Billing Code Overview
HCPCS Level II code Q4030 describes cast supplies, long leg cast, adult (11 years +), fiberglass. The service involves provision of materials and supplies specific to fabrication of a long leg fiberglass cast intended for patients aged 11 years and older. The service type is supply of orthotic/casting materials for immobilization of the lower extremity. The typical site of service is outpatient orthopedic clinics, hospital outpatient departments, emergency departments, and other ambulatory care settings where casts are applied.

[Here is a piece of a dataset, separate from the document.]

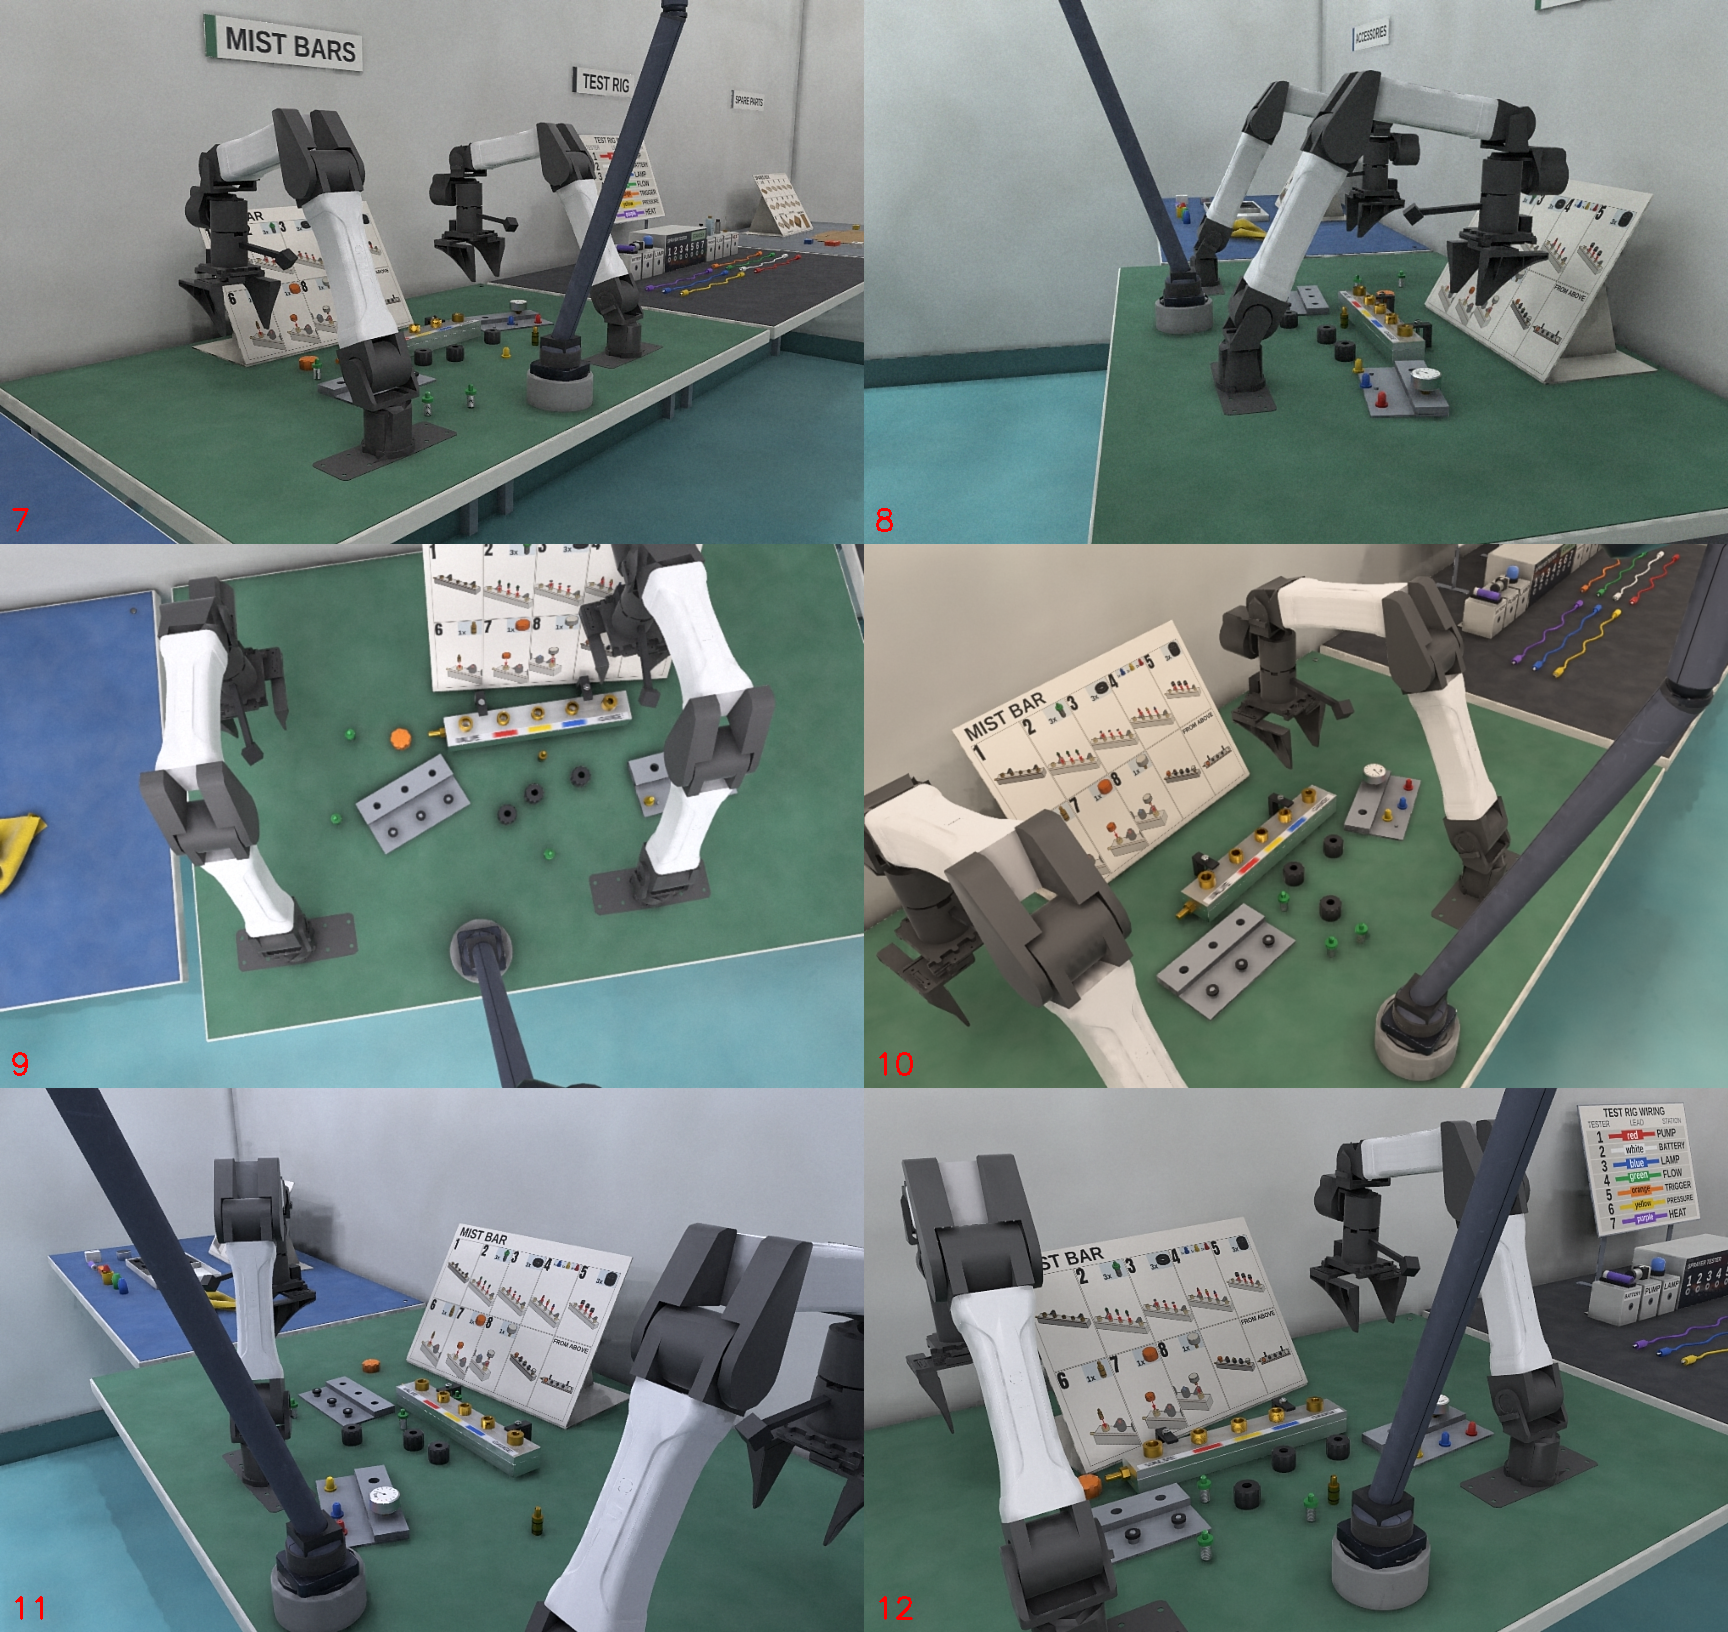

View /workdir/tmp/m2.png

Clinical & Coding Specifications
Clinical Context
An adult patient (age 18+) presents to the orthopedic clinic or emergency department with an acute lower-extremity injury such as a distal femur fracture, proximal tibia fracture, tibial shaft fracture, or complex soft-tissue injury requiring immobilization. After clinical evaluation and radiographic imaging confirm the need for a long leg immobilization, an orthopedic clinician or cast technician applies a Q4030 long leg fiberglass cast supply set (adult). The workflow commonly includes wound assessment or closed reduction as indicated, selection of appropriate padding and fiberglass material, molding to maintain alignment, and patient education on cast care and weight-bearing status. Follow-up appointments are scheduled for wound checks, potential cast windowing for compartment concerns, or cast removal and conversion to functional bracing once healing permits.
Typical site of service: ambulatory orthopedic clinic, emergency department, urgent care, or outpatient surgical center.
Typical patient scenario: a 45-year-old male presents after a fall with a displaced tibial plateau fracture confirmed by X-ray and CT. The orthopedic team performs closed reduction in the ED, applies analgesia, and places a long leg fiberglass cast using Q4030 supplies to immobilize the knee and tibia. The patient is instructed on non–weight-bearing precautions and returns in 1–2 weeks for re-evaluation and radiographs.